I have it disabled already, and I can enable it again. I used:
document.ontouchmove = function(e){
e.preventDefault();
}
In the document.ready(); to disable it.
And I used this to enable it.
function doTouchMove(state) {
document.ontouchmove = function(e){
return state;
}
}
I have it so when a user double clicks on an element, the doTouchMove is called.
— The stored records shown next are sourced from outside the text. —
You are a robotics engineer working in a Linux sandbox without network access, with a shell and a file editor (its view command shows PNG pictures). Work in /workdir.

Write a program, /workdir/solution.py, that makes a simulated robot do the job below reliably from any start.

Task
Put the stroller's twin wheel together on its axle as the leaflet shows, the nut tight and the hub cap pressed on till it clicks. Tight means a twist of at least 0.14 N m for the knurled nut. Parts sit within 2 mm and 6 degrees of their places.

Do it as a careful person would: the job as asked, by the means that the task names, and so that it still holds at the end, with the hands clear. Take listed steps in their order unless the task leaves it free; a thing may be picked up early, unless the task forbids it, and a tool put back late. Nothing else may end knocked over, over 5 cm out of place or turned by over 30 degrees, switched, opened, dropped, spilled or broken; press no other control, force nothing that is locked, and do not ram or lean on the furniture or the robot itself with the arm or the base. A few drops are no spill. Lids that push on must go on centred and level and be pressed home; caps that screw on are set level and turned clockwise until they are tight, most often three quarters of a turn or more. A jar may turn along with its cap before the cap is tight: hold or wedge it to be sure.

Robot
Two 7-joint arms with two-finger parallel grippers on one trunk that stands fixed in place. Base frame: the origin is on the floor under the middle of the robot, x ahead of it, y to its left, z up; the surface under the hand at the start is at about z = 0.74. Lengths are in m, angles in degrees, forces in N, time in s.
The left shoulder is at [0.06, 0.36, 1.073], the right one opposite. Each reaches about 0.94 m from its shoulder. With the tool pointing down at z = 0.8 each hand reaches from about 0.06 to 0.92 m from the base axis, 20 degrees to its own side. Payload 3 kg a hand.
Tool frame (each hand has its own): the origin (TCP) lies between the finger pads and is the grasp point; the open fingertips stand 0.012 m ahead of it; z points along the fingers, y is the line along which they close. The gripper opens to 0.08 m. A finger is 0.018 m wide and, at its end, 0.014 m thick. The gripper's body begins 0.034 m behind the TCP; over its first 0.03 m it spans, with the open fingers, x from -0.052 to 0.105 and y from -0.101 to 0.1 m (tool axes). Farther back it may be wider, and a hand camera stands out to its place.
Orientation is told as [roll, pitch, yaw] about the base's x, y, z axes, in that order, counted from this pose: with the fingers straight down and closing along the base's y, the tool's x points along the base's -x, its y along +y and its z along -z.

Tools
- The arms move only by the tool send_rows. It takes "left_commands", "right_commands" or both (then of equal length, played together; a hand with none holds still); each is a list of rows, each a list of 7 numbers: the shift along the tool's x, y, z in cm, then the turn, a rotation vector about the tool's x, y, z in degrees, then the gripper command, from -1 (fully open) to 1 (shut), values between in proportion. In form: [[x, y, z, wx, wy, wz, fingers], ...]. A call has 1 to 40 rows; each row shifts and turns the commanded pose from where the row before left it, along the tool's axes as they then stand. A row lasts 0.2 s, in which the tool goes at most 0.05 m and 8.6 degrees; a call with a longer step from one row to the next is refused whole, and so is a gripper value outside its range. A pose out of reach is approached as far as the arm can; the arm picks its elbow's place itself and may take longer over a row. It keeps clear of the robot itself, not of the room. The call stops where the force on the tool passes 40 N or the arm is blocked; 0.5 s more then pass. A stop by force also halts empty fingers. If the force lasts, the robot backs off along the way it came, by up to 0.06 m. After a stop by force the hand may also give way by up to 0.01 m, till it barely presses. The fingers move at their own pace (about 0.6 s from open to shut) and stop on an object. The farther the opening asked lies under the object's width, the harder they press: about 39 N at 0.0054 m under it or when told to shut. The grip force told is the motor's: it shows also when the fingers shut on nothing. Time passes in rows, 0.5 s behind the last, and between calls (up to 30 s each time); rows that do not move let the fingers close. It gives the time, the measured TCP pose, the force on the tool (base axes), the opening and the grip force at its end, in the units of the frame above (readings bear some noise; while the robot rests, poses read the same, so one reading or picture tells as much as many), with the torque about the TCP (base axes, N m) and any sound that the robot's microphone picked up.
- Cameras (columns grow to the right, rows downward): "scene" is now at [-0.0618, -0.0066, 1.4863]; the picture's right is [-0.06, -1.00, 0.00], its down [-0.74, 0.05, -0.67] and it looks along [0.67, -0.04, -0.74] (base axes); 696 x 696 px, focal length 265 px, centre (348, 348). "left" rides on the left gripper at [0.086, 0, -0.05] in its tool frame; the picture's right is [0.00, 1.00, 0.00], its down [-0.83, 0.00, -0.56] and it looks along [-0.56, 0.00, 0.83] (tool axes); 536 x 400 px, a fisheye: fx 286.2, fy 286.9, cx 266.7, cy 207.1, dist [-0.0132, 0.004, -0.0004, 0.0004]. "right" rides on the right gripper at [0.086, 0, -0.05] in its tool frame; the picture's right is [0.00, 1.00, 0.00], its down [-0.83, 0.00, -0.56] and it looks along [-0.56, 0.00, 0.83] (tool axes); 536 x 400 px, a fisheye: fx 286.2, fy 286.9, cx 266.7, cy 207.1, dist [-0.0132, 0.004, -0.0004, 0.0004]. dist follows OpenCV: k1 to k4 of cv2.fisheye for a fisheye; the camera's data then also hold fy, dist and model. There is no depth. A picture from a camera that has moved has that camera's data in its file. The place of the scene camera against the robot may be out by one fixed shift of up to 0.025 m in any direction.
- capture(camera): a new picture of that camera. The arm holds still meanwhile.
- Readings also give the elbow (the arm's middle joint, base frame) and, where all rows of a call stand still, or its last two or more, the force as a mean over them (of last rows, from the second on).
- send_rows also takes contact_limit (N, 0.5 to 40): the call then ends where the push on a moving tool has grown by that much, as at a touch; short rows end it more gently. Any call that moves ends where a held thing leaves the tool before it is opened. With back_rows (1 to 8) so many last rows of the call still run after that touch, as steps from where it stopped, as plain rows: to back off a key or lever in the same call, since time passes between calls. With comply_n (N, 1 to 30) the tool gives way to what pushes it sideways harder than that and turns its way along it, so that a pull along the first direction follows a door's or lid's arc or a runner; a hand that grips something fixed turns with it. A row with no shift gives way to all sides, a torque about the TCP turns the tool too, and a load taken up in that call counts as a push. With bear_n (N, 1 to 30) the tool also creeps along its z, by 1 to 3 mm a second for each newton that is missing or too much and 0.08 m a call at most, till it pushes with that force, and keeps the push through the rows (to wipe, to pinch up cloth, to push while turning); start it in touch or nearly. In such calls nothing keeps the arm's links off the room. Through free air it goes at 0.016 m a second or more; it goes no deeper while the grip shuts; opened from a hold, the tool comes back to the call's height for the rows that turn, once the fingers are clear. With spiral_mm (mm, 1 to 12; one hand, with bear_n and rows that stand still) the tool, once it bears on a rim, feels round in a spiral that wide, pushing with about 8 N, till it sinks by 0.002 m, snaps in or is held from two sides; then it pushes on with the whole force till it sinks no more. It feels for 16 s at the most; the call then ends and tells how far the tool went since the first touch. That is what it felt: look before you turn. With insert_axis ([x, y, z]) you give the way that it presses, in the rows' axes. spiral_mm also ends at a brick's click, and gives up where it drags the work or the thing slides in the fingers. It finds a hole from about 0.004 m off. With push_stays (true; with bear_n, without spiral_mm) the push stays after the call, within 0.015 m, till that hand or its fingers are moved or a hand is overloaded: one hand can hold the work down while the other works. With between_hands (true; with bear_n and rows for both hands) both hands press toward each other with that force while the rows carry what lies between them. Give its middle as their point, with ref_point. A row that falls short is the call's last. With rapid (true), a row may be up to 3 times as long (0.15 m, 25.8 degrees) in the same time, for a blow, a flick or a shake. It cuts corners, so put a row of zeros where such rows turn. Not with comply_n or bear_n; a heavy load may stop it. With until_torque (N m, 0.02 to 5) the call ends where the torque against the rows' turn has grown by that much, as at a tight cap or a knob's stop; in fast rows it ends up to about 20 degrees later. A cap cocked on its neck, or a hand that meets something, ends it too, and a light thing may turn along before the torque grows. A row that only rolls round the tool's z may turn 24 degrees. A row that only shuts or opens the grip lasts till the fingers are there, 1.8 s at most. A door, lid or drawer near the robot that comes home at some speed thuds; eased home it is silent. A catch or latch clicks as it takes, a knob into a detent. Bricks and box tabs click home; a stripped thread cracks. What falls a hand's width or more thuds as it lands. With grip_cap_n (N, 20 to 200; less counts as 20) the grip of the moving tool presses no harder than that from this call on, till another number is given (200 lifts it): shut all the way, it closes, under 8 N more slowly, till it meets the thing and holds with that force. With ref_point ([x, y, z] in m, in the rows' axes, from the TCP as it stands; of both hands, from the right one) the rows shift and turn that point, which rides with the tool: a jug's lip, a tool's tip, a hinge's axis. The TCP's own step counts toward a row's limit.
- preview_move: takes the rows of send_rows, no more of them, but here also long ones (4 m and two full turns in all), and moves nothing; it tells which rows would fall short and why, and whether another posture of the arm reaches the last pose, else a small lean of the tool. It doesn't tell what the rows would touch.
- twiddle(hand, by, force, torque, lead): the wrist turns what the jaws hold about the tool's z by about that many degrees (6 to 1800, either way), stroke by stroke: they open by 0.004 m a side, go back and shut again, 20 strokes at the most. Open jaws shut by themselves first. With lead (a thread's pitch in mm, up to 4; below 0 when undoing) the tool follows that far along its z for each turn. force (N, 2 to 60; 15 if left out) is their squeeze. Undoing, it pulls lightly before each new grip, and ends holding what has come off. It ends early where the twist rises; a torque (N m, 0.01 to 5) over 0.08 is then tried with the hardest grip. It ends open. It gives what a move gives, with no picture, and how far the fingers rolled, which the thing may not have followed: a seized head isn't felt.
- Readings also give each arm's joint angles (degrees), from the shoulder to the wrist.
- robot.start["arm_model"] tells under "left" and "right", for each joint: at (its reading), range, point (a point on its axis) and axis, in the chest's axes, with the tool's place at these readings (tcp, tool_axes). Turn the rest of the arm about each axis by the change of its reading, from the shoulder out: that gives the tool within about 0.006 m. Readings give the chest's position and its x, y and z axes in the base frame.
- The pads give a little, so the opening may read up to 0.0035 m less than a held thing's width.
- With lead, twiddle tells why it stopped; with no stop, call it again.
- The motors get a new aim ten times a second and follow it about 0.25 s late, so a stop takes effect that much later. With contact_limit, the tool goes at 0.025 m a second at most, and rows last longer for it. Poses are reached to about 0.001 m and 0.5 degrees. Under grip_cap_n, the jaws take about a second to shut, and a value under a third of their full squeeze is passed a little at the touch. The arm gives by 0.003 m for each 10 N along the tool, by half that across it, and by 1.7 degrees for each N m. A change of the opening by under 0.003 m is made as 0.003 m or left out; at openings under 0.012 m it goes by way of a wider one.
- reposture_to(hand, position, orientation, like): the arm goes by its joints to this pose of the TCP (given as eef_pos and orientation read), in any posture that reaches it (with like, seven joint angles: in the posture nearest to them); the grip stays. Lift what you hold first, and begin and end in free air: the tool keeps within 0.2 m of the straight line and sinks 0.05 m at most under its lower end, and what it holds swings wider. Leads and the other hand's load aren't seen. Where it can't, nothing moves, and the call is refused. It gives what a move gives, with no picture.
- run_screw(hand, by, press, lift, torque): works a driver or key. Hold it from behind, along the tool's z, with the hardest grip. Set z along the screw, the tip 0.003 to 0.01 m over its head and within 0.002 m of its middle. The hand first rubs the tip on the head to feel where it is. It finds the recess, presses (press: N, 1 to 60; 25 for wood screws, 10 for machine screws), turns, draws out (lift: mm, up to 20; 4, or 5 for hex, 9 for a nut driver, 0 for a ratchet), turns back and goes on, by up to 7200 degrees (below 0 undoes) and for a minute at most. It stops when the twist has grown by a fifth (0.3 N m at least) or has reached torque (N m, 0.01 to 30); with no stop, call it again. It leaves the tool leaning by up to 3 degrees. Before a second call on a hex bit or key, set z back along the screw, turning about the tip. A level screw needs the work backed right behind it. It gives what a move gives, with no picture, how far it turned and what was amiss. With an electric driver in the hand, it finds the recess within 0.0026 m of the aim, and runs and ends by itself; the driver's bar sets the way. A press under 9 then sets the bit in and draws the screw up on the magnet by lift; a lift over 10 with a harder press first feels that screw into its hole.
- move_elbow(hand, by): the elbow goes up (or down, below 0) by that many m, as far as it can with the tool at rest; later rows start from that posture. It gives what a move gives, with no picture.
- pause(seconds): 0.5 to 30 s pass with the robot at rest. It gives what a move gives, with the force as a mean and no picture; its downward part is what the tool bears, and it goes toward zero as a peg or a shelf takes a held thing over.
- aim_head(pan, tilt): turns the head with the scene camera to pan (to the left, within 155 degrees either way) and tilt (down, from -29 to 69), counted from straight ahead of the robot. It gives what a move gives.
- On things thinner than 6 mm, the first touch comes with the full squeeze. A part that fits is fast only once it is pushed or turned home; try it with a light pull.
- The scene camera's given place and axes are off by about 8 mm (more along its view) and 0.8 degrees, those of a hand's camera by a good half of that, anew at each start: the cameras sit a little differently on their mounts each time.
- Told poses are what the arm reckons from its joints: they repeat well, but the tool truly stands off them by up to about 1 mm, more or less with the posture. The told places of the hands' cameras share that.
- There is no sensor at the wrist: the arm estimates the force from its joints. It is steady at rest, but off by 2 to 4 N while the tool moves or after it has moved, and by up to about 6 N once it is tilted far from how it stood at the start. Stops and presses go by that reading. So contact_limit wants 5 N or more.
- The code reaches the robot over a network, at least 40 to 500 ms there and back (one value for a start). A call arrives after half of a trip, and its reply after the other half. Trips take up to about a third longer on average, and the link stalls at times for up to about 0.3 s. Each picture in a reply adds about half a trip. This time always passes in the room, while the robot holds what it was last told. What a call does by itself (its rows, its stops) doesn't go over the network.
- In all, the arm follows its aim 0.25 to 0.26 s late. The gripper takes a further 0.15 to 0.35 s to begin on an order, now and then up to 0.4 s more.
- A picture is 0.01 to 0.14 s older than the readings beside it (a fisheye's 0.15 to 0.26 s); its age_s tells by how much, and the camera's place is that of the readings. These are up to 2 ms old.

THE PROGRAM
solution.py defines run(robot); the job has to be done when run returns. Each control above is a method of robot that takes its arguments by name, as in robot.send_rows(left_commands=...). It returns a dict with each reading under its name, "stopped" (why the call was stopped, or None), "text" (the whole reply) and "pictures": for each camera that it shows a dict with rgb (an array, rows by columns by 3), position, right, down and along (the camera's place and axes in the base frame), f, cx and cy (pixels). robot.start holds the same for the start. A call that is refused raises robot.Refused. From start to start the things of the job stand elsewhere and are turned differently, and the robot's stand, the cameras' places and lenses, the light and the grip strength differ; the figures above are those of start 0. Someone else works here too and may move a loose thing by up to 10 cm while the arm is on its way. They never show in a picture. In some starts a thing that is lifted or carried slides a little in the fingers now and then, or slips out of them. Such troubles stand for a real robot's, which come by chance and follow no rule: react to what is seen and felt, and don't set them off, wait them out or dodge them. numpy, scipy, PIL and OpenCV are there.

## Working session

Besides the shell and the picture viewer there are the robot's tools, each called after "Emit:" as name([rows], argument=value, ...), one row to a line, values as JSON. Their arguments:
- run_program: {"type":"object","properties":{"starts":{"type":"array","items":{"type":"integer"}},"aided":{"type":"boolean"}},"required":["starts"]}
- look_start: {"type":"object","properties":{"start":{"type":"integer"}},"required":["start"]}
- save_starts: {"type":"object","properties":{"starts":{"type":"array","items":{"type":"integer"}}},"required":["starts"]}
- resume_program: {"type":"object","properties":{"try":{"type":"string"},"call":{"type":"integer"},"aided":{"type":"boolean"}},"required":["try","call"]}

But how do I make it disabled again?
Thanks
You could create a toggle instead, where your doTouchMove() function switches between false and true every time it's called:
(function () { // Set up a closure so we don't pollute the global scope
var state = false;
function doTouchMove() {
state = !state;
}
document.ontouchmove = function(e){
return state;
}
document.getElementById("myDoubleClickElement").ondblclick = doTouchMove;
})();
Now, every time you double-click #myDoubleClickElement , it will toggle the state variable's value between false and true , effectively disabling on the even clicks and enabling on the odd clicks.
Im the same user who asked this question... but I cleared my history & everything so I can't pick an answer or anything!
But what I did to fix it was put this
document.ontouchmove = function(e){
e.preventDefault();
}
Into its own function, just as the doTouchMove() was. Then when I wanted it to stop moving again i would just call the name of that preventDefault function.